Objective: To assess whether partial-mouth protocols (PRPs) result in biased estimates of the associations between smoking, alcohol, obesity and diabetes with periodontitis.

Methods: Using a sample (n = 6129) of the 1996-1998 Atherosclerosis Risk in Communities study, we used measures of probing pocket depth and clinical attachment level to identify moderate-severe periodontitis. Adjusting for confounders, unconditional binary logistic regression estimated prevalence odds ratios (POR) and 95% confidence limits. Specifically, we compared POR for smoking, alcohol, obesity and diabetes with periodontitis derived from full-mouth to those derived from 4-PRPs (Ramfjörd, National Health and Nutrition Examination survey-III, modified-NHANES-IV and 42-site-Random-site selection-method). Finally, we conducted a simple sensitivity analysis of periodontitis misclassification by changing the case definition threshold for each PRP.
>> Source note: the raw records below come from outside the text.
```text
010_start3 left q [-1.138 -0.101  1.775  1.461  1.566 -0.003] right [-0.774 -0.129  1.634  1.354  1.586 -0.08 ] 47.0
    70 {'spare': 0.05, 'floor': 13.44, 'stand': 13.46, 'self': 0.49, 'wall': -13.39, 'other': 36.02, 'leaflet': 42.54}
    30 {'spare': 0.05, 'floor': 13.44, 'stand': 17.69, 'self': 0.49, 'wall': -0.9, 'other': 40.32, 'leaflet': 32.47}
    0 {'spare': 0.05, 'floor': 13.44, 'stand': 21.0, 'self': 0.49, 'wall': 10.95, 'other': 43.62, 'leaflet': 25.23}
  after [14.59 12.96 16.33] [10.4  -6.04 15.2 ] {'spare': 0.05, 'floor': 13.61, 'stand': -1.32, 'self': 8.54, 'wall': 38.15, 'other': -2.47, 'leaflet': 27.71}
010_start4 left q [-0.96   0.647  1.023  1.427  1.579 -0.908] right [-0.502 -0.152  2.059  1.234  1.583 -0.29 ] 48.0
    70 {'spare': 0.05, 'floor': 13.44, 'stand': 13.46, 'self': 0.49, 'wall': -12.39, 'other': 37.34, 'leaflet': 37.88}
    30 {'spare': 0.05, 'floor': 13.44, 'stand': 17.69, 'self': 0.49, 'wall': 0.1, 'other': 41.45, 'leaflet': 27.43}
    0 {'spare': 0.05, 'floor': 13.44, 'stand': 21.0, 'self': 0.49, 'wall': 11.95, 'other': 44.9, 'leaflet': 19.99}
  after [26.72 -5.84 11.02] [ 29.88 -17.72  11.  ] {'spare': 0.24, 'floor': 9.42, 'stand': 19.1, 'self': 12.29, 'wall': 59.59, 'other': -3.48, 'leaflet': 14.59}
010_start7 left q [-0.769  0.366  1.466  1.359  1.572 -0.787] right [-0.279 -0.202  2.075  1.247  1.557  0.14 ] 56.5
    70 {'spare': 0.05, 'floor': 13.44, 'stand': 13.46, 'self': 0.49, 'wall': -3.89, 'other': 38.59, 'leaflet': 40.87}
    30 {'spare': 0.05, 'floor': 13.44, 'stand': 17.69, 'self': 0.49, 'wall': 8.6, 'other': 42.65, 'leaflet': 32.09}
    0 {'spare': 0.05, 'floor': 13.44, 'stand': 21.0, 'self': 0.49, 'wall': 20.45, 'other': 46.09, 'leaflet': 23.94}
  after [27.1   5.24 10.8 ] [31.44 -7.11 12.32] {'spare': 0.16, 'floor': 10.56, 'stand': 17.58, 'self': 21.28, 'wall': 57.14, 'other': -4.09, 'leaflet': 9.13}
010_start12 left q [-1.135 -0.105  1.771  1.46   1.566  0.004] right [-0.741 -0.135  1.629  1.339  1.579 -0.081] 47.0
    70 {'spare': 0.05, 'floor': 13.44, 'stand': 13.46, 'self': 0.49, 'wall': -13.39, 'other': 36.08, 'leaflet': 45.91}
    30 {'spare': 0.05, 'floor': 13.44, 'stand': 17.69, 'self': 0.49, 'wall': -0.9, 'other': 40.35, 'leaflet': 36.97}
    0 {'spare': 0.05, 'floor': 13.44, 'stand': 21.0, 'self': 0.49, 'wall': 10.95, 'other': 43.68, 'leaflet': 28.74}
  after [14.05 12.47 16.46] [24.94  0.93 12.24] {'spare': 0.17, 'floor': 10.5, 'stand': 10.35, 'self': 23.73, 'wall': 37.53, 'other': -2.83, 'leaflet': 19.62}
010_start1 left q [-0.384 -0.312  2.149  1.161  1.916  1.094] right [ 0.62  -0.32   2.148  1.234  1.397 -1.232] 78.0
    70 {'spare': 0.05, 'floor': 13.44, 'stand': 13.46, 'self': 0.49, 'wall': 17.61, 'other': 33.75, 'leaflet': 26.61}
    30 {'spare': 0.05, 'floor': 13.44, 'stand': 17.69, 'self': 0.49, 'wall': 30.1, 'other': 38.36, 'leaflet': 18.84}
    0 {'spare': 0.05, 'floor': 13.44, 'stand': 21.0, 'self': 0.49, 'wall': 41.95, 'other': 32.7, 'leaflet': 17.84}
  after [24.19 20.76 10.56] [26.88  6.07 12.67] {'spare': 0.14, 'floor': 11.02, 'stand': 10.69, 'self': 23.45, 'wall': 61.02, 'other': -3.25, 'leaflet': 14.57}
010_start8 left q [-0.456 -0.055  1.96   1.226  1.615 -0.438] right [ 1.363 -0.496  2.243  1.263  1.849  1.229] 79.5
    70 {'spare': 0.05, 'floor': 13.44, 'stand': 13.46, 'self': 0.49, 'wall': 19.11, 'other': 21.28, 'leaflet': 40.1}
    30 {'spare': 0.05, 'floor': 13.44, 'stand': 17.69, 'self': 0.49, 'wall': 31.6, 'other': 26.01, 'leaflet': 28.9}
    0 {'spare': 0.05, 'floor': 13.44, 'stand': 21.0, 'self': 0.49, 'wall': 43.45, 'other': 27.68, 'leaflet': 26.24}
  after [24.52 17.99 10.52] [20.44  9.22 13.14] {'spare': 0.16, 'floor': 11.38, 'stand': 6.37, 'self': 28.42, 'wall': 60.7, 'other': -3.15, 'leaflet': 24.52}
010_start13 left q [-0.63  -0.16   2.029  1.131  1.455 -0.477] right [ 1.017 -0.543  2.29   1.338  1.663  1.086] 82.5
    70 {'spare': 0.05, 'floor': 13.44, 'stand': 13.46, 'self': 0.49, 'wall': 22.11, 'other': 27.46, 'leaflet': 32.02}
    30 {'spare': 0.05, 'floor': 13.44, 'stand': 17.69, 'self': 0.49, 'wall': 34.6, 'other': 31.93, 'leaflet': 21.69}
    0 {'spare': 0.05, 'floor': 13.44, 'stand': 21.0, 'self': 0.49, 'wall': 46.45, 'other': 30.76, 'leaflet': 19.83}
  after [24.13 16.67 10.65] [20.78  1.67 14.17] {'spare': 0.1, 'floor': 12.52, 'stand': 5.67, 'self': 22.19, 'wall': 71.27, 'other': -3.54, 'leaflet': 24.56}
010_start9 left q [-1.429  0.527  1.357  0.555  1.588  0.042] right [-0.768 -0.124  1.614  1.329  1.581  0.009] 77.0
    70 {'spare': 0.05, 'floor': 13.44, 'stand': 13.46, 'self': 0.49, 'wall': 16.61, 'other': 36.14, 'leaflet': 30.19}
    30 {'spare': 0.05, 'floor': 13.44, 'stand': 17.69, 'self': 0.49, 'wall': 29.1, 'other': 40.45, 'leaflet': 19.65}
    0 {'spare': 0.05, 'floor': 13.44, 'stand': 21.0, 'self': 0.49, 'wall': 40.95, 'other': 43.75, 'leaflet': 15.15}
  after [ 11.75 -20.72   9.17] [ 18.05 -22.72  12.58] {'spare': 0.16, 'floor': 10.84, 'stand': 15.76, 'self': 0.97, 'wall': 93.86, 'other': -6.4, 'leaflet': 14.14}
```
Results: In comparison to full-mouth PORs, PRP PORs were biased in terms of magnitude and direction. Holding the full-mouth case definition at moderate-severe periodontitis and setting it at mild-moderate-severe for the PRPs did not consistently produce POR estimates that were either biased towards or away from the null in comparison to full-mouth estimates.

Conclusions: Partial-mouth protocols result in misclassification of periodontitis and may bias epidemiologic measures of association. The magnitude and direction of this bias depends on choice of PRP and case definition threshold used.